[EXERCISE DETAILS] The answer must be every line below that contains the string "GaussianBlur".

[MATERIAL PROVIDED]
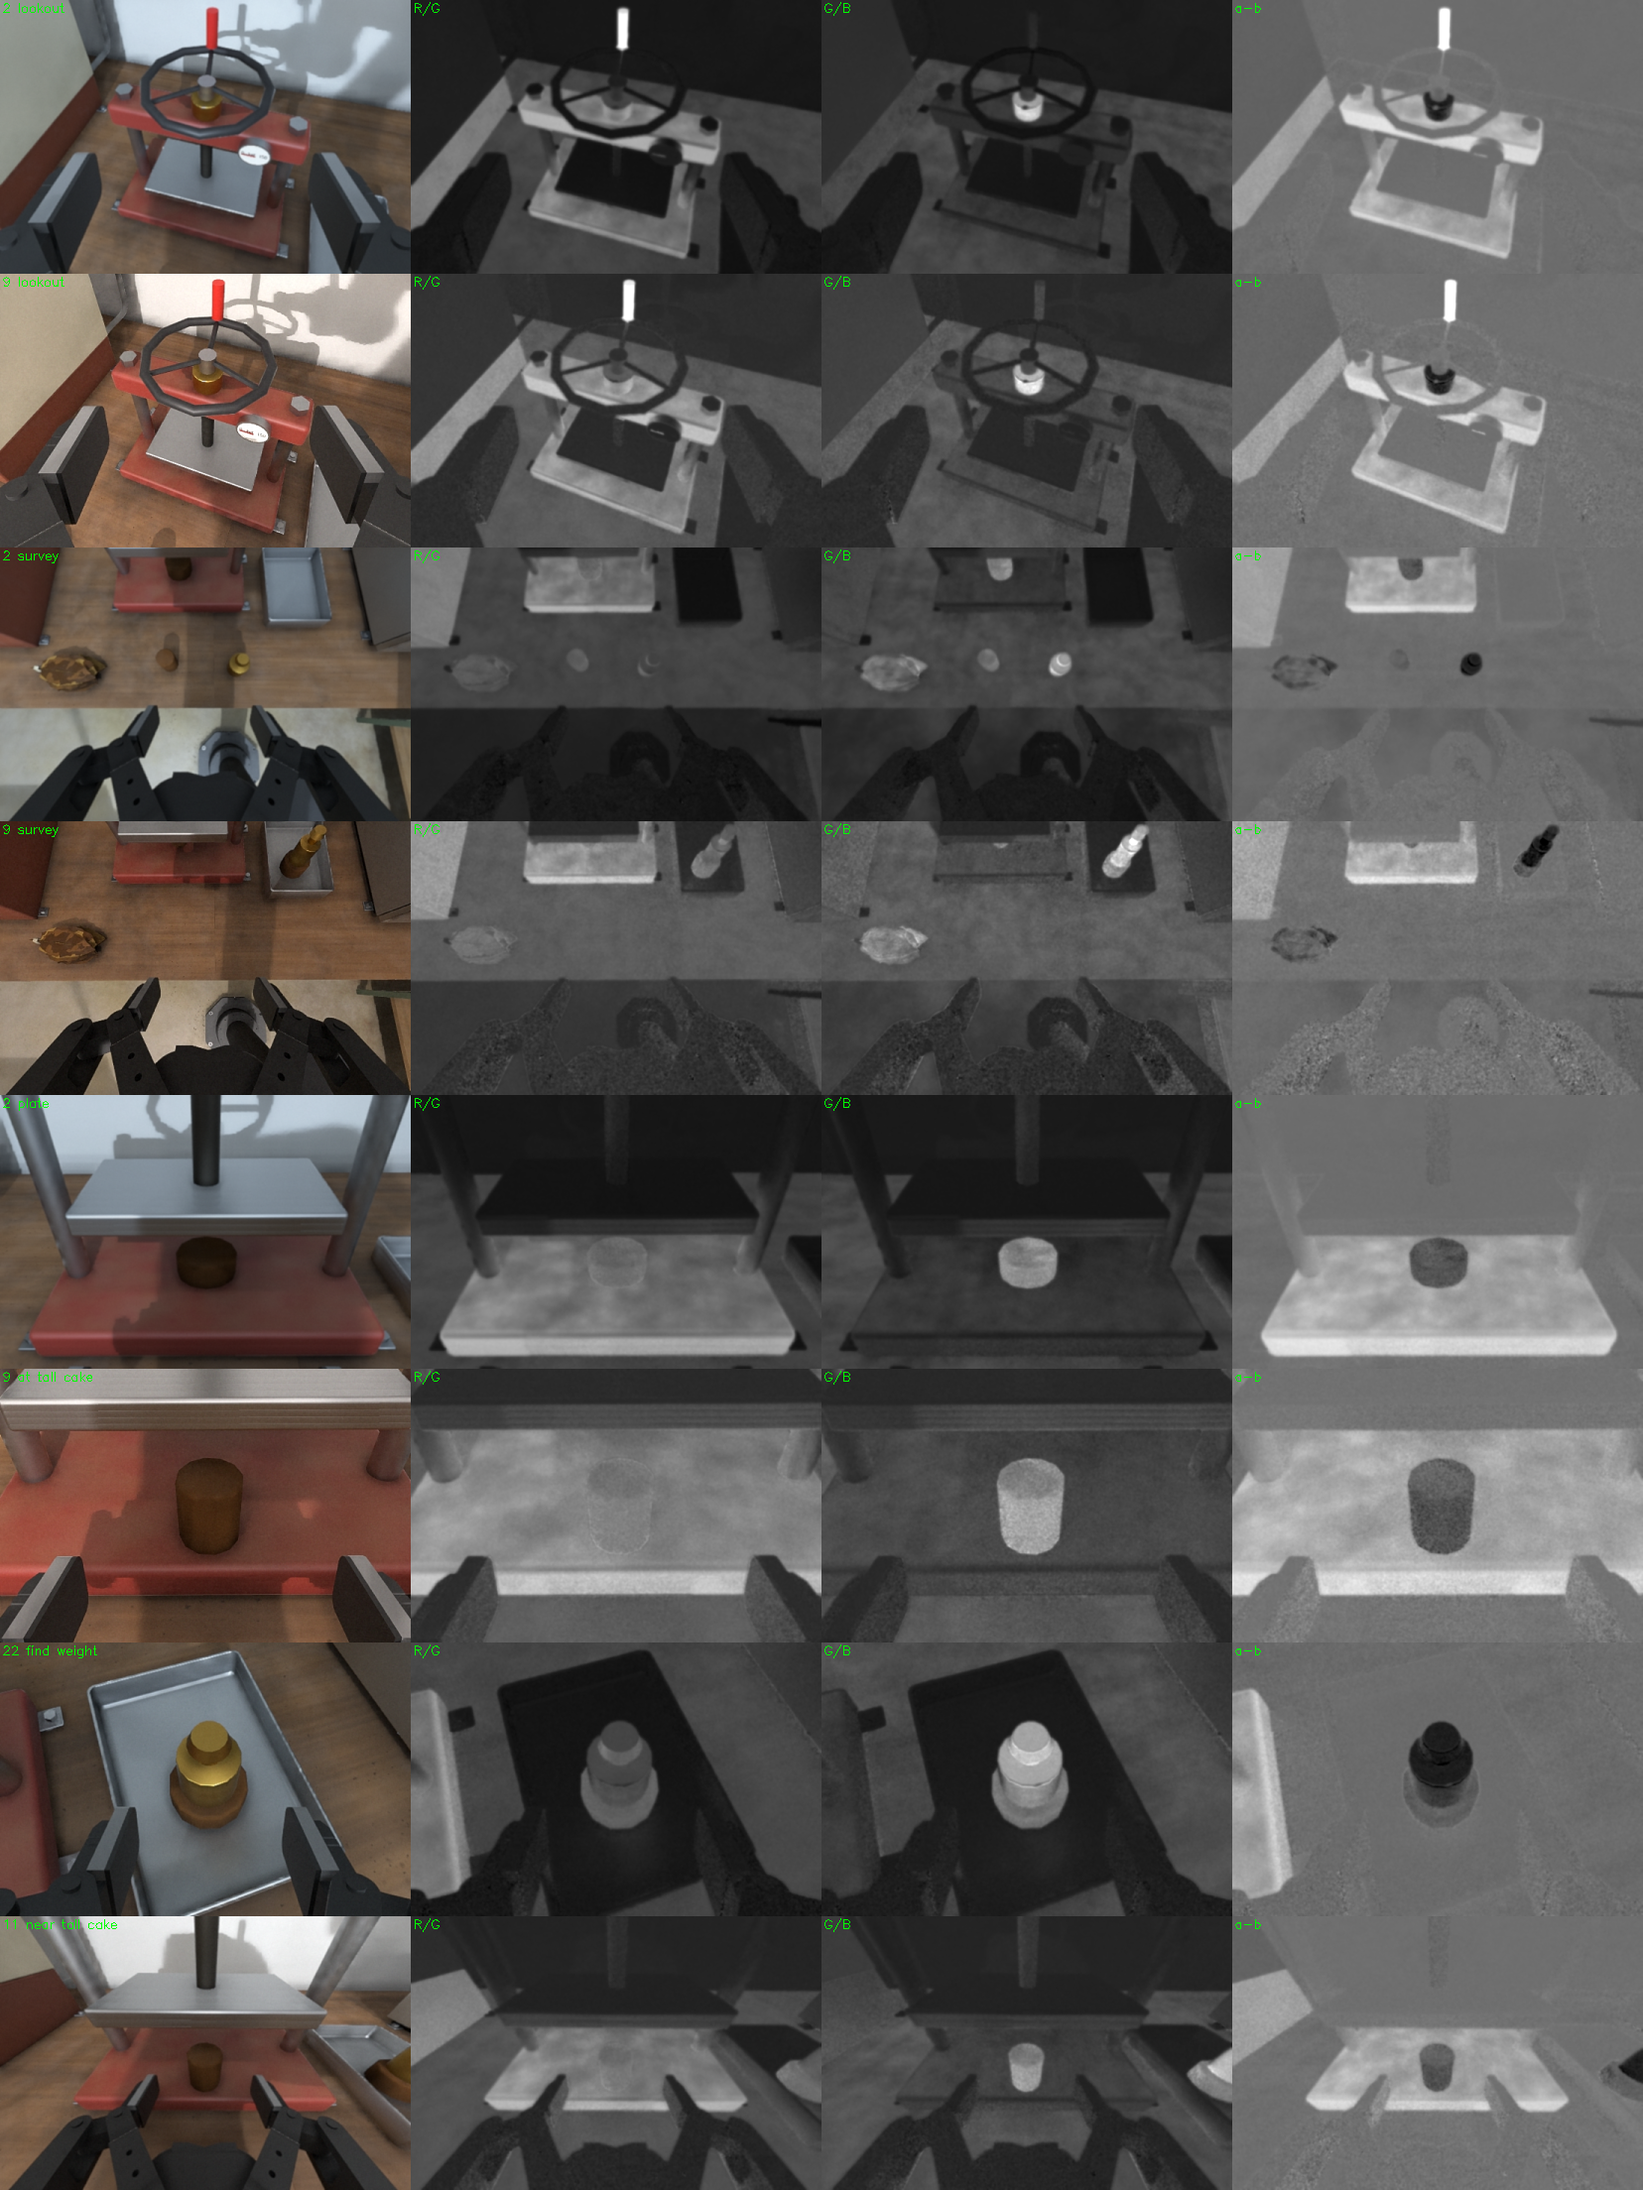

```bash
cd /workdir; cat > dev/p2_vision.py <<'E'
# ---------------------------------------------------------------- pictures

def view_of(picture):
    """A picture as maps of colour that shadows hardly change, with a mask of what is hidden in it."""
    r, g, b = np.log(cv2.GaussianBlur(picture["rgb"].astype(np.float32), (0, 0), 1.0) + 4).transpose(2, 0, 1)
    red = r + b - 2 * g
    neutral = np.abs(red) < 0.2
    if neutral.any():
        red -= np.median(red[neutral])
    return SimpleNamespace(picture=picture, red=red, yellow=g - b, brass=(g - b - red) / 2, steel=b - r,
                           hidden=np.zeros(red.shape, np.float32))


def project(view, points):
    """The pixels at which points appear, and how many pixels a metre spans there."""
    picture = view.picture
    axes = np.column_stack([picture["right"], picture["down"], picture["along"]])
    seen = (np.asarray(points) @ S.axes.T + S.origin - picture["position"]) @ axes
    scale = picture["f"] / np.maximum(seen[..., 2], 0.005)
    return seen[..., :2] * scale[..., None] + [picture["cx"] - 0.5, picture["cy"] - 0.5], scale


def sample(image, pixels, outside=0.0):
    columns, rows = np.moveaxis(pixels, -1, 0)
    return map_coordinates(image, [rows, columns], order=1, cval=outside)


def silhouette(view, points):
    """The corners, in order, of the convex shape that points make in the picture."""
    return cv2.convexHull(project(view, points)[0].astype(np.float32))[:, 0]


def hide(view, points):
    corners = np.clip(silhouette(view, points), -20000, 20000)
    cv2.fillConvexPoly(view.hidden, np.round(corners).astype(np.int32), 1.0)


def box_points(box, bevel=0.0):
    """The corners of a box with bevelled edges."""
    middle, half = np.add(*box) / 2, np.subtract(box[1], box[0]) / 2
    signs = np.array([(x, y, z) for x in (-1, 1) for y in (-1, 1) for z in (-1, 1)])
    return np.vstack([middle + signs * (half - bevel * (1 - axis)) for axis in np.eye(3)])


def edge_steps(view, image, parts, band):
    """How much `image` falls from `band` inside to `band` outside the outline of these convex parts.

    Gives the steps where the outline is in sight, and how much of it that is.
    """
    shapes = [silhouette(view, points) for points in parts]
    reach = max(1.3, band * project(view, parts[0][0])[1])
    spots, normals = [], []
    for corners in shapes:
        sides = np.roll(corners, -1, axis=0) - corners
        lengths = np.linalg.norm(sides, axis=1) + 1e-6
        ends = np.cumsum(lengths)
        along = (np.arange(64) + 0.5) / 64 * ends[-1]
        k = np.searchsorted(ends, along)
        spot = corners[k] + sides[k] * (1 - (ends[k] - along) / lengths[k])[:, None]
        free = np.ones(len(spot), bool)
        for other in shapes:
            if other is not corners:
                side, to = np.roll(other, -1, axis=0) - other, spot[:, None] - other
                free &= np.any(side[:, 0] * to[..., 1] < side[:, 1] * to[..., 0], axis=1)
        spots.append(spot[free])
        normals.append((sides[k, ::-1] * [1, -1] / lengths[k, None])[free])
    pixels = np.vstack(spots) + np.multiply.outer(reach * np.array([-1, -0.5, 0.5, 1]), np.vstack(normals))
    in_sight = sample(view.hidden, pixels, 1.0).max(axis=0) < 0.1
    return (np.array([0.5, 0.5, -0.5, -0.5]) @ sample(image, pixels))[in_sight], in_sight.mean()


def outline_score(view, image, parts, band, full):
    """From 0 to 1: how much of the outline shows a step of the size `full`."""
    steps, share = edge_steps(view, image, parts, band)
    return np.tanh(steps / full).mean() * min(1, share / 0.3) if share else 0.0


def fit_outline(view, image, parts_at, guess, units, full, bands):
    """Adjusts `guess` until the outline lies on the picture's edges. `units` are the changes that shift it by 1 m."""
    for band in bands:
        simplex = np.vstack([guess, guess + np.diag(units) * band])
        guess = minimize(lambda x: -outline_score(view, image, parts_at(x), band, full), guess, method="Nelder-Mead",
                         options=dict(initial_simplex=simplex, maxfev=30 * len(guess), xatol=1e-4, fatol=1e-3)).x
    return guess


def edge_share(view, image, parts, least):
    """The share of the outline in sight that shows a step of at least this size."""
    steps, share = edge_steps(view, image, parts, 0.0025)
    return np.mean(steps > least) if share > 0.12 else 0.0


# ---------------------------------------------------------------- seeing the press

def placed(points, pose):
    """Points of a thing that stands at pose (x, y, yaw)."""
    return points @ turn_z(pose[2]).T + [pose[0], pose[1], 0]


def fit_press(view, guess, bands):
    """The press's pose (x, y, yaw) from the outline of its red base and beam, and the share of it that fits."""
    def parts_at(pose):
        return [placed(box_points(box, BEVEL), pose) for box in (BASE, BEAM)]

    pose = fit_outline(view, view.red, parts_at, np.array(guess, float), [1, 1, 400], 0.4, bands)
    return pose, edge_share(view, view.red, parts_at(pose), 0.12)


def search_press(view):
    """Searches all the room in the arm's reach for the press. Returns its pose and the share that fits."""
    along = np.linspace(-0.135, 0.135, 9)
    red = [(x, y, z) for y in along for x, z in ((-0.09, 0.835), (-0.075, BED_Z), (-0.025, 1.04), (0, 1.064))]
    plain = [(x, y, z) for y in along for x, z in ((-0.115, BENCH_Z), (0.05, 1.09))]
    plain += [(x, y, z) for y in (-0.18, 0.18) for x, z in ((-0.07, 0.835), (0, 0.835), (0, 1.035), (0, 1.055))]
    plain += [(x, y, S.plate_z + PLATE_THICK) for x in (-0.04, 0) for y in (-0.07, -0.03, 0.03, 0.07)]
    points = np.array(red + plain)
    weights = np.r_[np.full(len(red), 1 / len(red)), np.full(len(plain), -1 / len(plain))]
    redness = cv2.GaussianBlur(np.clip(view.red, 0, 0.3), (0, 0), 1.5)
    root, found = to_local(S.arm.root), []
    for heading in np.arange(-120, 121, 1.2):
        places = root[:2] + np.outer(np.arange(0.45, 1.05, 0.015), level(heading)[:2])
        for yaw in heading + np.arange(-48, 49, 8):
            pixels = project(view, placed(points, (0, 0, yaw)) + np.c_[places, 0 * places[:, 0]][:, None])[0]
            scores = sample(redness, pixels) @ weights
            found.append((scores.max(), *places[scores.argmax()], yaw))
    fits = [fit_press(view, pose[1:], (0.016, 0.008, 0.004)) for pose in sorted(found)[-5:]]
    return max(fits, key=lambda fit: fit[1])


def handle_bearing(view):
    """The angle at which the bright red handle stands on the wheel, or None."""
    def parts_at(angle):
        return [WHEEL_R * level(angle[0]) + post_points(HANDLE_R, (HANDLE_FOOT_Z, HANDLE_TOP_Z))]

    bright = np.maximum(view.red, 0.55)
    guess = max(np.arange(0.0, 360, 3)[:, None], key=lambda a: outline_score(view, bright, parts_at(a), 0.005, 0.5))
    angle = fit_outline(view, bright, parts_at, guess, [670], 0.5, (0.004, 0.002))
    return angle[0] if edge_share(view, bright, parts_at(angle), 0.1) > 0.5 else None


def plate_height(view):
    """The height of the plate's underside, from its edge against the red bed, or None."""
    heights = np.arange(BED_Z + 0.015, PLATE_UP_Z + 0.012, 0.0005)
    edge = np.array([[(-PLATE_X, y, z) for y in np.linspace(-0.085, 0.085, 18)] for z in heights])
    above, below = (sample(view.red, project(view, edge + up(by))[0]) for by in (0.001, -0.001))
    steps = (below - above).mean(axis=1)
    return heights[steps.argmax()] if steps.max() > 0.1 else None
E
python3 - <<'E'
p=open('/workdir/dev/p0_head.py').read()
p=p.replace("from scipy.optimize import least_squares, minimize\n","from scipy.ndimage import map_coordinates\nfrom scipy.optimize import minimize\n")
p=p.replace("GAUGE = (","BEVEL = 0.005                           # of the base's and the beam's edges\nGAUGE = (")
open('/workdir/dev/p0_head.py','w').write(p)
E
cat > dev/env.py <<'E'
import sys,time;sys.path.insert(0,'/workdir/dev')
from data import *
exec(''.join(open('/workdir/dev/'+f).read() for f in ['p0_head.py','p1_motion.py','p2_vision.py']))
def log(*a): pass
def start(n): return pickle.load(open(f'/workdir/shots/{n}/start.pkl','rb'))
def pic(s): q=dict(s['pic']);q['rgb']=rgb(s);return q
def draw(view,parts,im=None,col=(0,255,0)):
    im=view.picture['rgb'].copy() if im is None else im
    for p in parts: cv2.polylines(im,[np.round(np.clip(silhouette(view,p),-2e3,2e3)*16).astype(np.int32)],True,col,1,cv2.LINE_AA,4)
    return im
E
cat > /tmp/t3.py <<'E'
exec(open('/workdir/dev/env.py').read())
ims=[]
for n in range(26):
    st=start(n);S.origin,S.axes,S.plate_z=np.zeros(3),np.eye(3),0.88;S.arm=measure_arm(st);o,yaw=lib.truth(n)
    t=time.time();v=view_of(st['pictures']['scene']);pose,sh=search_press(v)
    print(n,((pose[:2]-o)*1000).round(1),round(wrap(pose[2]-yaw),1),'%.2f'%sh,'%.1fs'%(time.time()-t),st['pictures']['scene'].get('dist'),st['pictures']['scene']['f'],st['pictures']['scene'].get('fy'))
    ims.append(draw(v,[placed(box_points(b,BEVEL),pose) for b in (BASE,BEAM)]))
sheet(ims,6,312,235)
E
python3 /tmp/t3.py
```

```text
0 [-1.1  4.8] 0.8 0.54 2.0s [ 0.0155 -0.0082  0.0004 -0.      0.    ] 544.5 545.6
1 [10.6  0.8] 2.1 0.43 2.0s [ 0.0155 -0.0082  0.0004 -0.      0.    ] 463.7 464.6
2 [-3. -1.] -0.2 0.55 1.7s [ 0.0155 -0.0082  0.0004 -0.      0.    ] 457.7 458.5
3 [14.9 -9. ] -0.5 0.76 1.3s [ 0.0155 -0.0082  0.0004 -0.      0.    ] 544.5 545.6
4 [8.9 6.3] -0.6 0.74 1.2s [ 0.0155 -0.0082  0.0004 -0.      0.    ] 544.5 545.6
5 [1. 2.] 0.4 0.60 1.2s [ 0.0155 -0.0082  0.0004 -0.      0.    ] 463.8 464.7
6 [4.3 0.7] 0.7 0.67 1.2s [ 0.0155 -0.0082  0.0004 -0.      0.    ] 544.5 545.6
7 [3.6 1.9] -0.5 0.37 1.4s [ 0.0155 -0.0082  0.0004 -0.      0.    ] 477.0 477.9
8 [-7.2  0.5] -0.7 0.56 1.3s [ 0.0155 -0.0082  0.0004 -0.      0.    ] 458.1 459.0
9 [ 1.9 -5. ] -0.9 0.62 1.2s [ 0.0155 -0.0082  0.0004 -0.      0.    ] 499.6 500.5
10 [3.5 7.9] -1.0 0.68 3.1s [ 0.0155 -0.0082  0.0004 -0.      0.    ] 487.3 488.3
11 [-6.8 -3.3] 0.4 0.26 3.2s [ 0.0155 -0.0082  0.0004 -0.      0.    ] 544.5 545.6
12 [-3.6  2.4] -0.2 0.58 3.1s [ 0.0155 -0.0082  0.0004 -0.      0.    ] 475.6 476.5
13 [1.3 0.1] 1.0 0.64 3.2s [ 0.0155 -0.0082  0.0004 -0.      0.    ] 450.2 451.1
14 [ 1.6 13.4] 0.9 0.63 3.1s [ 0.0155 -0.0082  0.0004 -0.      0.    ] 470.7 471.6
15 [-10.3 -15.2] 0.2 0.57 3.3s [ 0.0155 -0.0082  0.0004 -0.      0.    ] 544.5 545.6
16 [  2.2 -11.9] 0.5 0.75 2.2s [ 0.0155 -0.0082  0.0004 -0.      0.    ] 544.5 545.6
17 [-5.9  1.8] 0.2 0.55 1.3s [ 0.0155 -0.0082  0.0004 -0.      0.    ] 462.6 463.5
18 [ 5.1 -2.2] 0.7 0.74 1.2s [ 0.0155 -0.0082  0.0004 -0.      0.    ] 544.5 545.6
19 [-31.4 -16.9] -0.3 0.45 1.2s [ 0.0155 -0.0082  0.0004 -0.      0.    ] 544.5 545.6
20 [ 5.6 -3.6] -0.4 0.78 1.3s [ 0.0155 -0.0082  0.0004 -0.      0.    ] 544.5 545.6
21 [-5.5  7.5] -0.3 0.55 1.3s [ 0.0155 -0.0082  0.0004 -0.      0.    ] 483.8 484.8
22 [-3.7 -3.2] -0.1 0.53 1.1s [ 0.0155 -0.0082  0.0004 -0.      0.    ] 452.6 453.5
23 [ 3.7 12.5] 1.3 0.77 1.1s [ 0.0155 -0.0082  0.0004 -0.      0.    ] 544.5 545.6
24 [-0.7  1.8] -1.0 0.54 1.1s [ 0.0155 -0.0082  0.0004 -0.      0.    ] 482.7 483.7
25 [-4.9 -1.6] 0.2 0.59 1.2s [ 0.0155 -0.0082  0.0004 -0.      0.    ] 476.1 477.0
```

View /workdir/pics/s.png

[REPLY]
    r, g, b = np.log(cv2.GaussianBlur(picture["rgb"].astype(np.float32), (0, 0), 1.0) + 4).transpose(2, 0, 1)
    redness = cv2.GaussianBlur(np.clip(view.red, 0, 0.3), (0, 0), 1.5)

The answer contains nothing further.